Мы не спали – ждали, хотели послушать, как его родители “делают это”, но не дождались. Я спросила: “Как ты думаешь, на что это похоже?” Он прижал свою ладонь к моей так, чтобы все пальцы сцепились, велел мне провести указательным и большим пальцем по нашим соединенным рукам. Не поймешь, где чей палец. “Наверно, вроде этого”, – сказал.
* * *
В перерыв я не пошла в столовую, а поднялась на пятый этаж, на террасу. Холодная январская ночь, но на японских сливах уже бутоны, подсвеченные уличными фонарями. Калифорнийцы говорят в оправдание своих времен года: “Тут все – тонкими намеками”. Кому нужны тонкие намеки на весну? Дайте мне таяние снегов в Айдахо – любой из тех давнишних дней, когда мы с Кентширивом катались на картонках со склонов, скользя по мокрой глине. Дайте мне нахальный аромат сирени, запоздавшего гиацинта. Покурила на террасе, от железного стула на моих бедрах отпечатались полоски стужи. Я жаждала любви, шепота в ясную зимнюю ночь.
Ссорились мы только в кино, по субботам в Уоллесе. Он умел читать титры, но ни за что не соглашался сказать мне, что в них написано. Я завидовала – как потом завидовала музыке одного мужа, наркотикам другого. “Леди в озере”. Когда появлялся первый титр, он шептал: “Всё! Тихо!” Буквы ползли по экрану снизу вверх, а он щурился, кивал. Иногда качал головой, или хихикал, или говорил: “Хм-ммм!” Теперь я знаю, что самое сложное в титрах – разве что “кинематографический”, но до сих пор уверена: чего-то я в них не догоняю. А тогда я в полном отчаянии корчилась на сиденье, дергала его за руку: “Ну скажи. Ну что там написано?” “Ш-ш-ш!” Он отпихивал мои пальцы, тянул шею, заткнув уши, читал, шевеля губами. Как мне хотелось в школу, и чтоб поскорее пойти во второй класс. (Он говорил, что в первом классе только время тратишь попусту.) И тогда у нас уже все будет общее, ничто не будет нас разделять.
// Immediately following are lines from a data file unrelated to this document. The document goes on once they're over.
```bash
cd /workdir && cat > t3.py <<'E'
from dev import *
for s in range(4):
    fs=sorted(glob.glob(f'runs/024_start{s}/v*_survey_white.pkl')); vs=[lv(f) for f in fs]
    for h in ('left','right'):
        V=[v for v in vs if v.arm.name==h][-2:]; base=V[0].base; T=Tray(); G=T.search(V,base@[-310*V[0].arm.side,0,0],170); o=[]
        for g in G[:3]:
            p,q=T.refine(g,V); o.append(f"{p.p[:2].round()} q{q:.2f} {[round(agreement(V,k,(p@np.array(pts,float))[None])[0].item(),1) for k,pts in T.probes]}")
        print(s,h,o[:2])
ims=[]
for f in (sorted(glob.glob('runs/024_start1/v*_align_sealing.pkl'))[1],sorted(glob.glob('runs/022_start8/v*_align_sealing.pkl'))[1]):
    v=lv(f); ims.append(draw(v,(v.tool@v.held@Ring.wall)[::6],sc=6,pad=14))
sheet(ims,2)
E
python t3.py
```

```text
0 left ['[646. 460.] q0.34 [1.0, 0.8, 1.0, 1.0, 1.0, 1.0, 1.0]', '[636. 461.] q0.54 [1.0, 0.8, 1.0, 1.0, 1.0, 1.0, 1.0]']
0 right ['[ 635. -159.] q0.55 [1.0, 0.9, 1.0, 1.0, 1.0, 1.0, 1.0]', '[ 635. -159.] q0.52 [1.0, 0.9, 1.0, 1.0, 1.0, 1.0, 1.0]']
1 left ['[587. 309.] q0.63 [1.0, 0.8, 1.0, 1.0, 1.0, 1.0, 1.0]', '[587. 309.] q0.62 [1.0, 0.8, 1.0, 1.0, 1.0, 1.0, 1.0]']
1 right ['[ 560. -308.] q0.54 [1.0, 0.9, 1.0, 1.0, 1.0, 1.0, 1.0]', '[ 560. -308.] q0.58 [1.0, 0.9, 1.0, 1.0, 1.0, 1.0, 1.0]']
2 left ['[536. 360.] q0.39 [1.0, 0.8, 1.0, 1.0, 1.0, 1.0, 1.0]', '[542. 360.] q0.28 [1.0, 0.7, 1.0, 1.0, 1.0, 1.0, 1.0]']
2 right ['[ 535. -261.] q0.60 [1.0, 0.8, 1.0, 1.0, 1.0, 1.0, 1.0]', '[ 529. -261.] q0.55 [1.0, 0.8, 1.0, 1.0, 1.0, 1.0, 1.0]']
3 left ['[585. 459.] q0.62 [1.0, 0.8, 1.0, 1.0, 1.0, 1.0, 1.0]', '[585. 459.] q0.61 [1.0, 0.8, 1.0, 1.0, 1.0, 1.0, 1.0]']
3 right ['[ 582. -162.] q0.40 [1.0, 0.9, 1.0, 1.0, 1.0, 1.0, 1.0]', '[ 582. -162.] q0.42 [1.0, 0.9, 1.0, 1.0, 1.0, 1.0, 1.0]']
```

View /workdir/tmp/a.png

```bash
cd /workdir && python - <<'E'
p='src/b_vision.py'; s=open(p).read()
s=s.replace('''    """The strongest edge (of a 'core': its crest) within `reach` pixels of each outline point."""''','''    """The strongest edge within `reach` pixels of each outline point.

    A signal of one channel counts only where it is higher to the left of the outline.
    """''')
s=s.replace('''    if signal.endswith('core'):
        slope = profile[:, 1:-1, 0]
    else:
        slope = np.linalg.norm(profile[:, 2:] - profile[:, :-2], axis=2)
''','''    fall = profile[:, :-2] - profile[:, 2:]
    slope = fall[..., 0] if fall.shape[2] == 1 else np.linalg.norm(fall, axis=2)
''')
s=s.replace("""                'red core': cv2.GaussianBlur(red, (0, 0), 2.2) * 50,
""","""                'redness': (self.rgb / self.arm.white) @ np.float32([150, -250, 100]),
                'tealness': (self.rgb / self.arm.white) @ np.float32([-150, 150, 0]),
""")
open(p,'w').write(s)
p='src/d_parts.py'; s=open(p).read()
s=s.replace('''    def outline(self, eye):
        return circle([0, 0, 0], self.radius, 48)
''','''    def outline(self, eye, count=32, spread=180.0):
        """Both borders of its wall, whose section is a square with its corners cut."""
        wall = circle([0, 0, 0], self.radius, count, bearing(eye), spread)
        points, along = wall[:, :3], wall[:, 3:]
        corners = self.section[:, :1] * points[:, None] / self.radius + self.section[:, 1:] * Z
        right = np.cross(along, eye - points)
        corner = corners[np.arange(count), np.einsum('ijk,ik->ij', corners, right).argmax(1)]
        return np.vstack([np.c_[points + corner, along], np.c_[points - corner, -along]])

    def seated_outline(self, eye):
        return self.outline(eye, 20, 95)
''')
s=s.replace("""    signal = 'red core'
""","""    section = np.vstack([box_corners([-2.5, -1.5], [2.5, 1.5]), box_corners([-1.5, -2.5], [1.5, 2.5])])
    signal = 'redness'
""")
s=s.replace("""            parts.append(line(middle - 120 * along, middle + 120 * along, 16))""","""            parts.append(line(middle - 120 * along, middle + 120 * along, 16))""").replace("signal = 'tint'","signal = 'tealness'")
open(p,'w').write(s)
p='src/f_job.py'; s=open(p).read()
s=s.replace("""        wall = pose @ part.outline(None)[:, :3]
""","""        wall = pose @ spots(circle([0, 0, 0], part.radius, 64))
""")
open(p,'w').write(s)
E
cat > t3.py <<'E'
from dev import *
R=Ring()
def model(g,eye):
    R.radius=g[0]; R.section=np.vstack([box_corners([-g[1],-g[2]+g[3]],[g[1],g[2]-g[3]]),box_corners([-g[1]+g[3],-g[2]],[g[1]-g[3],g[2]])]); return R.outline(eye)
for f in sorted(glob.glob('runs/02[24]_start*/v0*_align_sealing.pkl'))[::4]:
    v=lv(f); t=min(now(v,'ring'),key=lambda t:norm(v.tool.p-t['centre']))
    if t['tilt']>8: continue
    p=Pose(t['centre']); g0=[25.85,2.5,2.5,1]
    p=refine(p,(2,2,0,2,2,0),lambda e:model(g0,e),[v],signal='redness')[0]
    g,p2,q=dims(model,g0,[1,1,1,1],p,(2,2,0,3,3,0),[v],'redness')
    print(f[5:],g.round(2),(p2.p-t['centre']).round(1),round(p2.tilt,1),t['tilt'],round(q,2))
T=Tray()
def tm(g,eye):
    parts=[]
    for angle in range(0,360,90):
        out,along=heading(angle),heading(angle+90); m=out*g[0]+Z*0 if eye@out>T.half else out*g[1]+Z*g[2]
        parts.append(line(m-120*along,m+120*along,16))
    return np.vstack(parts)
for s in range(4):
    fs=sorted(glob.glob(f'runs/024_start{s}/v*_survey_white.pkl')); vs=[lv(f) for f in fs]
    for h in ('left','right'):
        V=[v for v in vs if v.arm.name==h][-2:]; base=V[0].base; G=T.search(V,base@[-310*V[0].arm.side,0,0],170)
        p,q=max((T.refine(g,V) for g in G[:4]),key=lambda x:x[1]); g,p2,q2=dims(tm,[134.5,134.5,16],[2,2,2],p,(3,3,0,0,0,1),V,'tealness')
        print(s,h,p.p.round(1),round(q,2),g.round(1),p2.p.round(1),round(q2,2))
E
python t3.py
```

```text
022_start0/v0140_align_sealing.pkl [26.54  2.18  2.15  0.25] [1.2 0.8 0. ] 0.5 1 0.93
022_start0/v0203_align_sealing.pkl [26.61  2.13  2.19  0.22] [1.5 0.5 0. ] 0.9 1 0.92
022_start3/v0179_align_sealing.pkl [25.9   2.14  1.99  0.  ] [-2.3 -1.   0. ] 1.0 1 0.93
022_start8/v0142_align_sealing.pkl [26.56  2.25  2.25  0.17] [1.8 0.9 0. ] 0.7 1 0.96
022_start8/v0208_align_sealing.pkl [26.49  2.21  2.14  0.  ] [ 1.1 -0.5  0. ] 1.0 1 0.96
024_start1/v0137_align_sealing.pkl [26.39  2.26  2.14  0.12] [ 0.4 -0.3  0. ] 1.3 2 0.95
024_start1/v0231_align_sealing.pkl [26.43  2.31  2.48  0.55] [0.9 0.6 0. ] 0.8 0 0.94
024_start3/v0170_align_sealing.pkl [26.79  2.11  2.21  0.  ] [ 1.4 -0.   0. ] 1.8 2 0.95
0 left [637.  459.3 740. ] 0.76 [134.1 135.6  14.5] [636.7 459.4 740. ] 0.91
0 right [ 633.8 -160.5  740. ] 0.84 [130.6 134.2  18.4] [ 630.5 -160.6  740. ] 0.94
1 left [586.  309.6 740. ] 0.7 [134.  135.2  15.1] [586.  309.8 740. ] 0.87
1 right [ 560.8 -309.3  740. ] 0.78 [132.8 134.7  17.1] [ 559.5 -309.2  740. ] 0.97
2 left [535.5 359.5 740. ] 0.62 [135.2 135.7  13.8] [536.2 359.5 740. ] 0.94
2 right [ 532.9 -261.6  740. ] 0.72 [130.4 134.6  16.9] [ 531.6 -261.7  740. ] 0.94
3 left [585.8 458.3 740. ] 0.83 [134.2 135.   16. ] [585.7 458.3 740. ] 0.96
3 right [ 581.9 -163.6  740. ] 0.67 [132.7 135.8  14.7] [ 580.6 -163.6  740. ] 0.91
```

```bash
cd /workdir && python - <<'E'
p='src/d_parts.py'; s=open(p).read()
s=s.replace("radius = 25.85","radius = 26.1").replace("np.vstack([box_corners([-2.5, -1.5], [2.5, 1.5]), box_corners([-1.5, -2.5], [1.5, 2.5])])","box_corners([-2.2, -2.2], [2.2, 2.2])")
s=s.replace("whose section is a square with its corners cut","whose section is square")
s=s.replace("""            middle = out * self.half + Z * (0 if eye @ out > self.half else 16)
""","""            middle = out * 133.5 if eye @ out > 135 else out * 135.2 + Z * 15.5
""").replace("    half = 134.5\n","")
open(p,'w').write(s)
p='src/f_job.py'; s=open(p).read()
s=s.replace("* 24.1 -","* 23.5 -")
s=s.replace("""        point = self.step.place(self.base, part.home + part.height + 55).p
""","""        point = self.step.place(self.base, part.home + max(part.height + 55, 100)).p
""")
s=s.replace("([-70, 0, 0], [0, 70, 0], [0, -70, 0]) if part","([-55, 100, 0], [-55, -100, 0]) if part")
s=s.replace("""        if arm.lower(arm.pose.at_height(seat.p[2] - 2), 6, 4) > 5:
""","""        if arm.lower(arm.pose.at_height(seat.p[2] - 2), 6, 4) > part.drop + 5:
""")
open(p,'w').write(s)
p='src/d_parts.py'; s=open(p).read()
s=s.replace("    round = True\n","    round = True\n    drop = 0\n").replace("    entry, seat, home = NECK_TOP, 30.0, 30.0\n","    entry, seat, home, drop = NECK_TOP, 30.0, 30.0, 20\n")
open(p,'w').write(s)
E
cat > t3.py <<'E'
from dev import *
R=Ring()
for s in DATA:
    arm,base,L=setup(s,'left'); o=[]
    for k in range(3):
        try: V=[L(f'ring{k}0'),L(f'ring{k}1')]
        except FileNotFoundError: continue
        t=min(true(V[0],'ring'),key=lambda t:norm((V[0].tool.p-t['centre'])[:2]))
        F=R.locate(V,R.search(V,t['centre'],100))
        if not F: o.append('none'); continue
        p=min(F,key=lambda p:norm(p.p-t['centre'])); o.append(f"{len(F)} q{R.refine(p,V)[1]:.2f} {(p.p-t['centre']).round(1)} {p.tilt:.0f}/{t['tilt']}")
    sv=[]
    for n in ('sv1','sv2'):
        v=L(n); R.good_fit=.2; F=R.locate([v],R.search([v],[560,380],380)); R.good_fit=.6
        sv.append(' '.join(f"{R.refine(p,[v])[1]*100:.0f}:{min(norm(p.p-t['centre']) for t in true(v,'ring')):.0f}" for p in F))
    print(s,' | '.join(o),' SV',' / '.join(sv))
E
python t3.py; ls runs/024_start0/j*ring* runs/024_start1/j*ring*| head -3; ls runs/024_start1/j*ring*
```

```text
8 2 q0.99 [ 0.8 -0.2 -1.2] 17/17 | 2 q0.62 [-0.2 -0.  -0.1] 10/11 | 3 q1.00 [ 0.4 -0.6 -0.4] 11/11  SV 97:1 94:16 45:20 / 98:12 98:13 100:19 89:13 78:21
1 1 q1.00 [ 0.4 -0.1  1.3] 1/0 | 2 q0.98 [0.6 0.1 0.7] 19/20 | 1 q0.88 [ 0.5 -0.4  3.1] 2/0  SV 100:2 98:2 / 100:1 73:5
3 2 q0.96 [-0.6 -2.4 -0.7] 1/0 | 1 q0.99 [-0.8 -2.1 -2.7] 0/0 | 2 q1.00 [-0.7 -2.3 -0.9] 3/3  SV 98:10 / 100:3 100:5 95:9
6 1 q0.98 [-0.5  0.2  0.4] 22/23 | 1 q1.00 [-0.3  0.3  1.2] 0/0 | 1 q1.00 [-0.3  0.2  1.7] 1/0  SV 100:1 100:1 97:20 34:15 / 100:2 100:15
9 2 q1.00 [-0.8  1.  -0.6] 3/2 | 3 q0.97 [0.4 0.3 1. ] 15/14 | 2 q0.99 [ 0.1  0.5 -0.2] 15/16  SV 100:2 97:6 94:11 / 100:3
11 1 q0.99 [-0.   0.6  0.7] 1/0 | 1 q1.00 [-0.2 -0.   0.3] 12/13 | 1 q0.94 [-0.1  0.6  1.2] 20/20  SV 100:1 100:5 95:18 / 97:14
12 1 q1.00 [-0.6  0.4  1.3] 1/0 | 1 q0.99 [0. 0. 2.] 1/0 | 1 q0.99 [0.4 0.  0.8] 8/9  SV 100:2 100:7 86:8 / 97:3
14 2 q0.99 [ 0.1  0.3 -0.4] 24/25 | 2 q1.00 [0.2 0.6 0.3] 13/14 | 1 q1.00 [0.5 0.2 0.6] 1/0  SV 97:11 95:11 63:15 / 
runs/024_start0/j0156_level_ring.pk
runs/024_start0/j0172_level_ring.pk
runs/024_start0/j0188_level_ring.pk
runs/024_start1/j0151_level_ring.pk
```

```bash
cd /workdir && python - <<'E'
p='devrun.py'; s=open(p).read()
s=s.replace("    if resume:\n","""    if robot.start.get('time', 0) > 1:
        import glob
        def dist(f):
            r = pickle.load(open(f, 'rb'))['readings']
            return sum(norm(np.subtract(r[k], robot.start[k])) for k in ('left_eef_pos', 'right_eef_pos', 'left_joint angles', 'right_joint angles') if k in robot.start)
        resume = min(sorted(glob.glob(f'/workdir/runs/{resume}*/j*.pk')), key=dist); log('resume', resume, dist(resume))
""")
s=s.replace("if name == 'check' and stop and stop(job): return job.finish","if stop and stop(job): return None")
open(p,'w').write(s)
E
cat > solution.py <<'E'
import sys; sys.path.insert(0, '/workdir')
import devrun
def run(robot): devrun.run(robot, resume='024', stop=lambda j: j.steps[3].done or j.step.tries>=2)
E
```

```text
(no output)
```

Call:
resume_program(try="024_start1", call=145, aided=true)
Зазвонил “4420, вторая койка”. Иду в его палату. Гости его соседа, уходя, случайно накинули штору на его телевизор. Я отодвинула штору, он кивнул. “Что-нибудь еще?” – спросила я, он покачал головой. На экране всплывали титры “Далласа”.
– А знаешь, гад ползучий, читать я все-таки выучилась, – сказала я, а он, сверкнув глазами-пульками, засмеялся. Вы бы не догадались, что звук, от которого затряслась его койка, – смех: точь-в-точь ржавый водопровод хрипит, но я могу узнать этот смех где угодно.